Para se alcançar uma boa governança em relação à gestão da água faz-se necessário considerar aspectos como: “[...] previsibilidade, participação, transparência, equidade, responsabilidade, coerência, capacidade de resposta e tomada de decisão integrada e ética” (DWA, 2013, p. 15, tradução nossa).

De acordo com Cánepa e Grassi (2001a) a priorização do planejamento como forma de atuação, definida em Lei, determina que alguns ritos sejam seguidos, como:

[...] a definição de objetivos de qualidade e quantidade a serem atingidos e conservados, traduzidos no processo de enquadramento legal das águas em classes de uso; a elaboração do plano de bacia que corresponderá ao caminho para atingir aqueles objetivos e a fixação dos critérios e de parâmetros para a aplicação dos instrumentos de gestão (outorga e cobrança); o acompanhamento e a fiscalização dos procedimentos gerenciais e a avaliação continuada dos resultados, assim como a mediação, em todos os passos, nas negociações entre partes e entre os interesses particulares e os coletivos e ainda a garantia da publicização de todo o processo (CÁNEPA; GRASSI, 2001a).

Ainda, segundo estes autores, isto proporciona aos Comitês de Bacia a possibilidade de uma atuação permanente e renovada.

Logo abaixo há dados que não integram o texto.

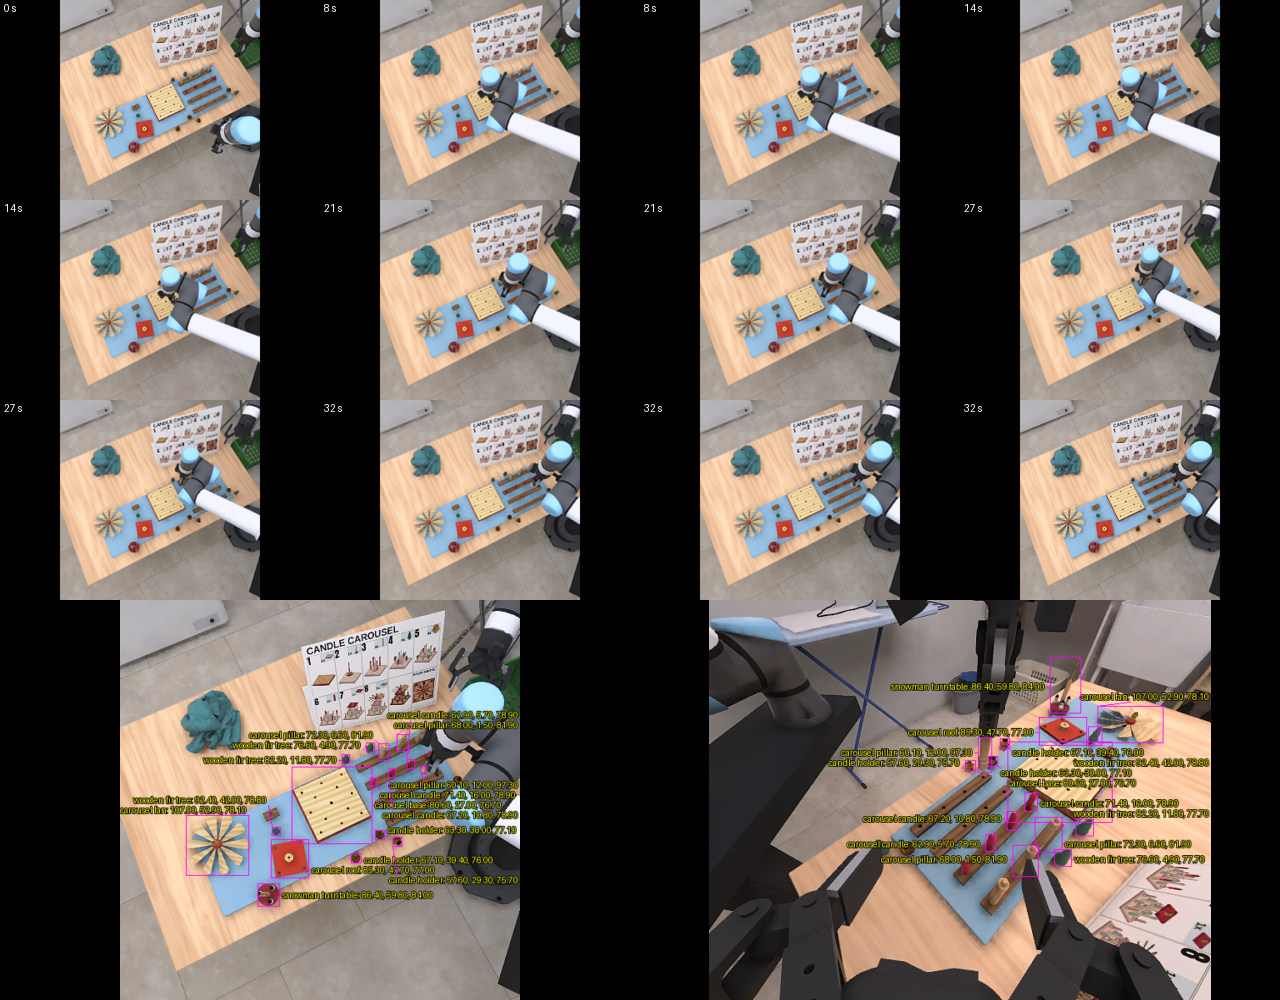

Setti et al. (2000, p. 31) relatam que “[...] quando a água está disponível em abundância ela pode ser tratada como bem livre, desprovida de valor econômico”. No entanto,

quando há grande demanda e conflitos entre usos, ela precisa ser gerenciada como recurso dotado de valor econômico e também precisam ser preservadas as funções hidrológicas, biológicas e químicas dos ecossistemas aquáticos.

No sentido de promover a implantação desse sistema no Brasil, foi criada a Agência Nacional de Água (ANA), entidade federal responsável pela implementação da Política Nacional de Recursos Hídricos e da coordenação do Sistema Nacional de Gerenciamento de Recursos Hídricos, o que ocorreu, efetivamente, depois da promulgação da Lei n° 9.984 de 17 de julho de 2000 (BRASIL, 2000). Esse Sistema é constituído por um conjunto de mecanismos jurídico-administrativos, compostos por leis e instituições, pelos: Conselho Nacional de Recursos Hídricos, Conselhos Estaduais e do Distrito Federal e Comitês de Bacias Hidrográficas.

A Lei nº 9.984/2000 foi alterada recentemente pela Medida Provisória nº 844, de 6 de julho de 2018, que atualizou o marco legal do saneamento básico e alterou as atribuições da ANA, delegando-lhe competência para editar normas de referência nacionais sobre o serviço de saneamento (BRASIL, 2018).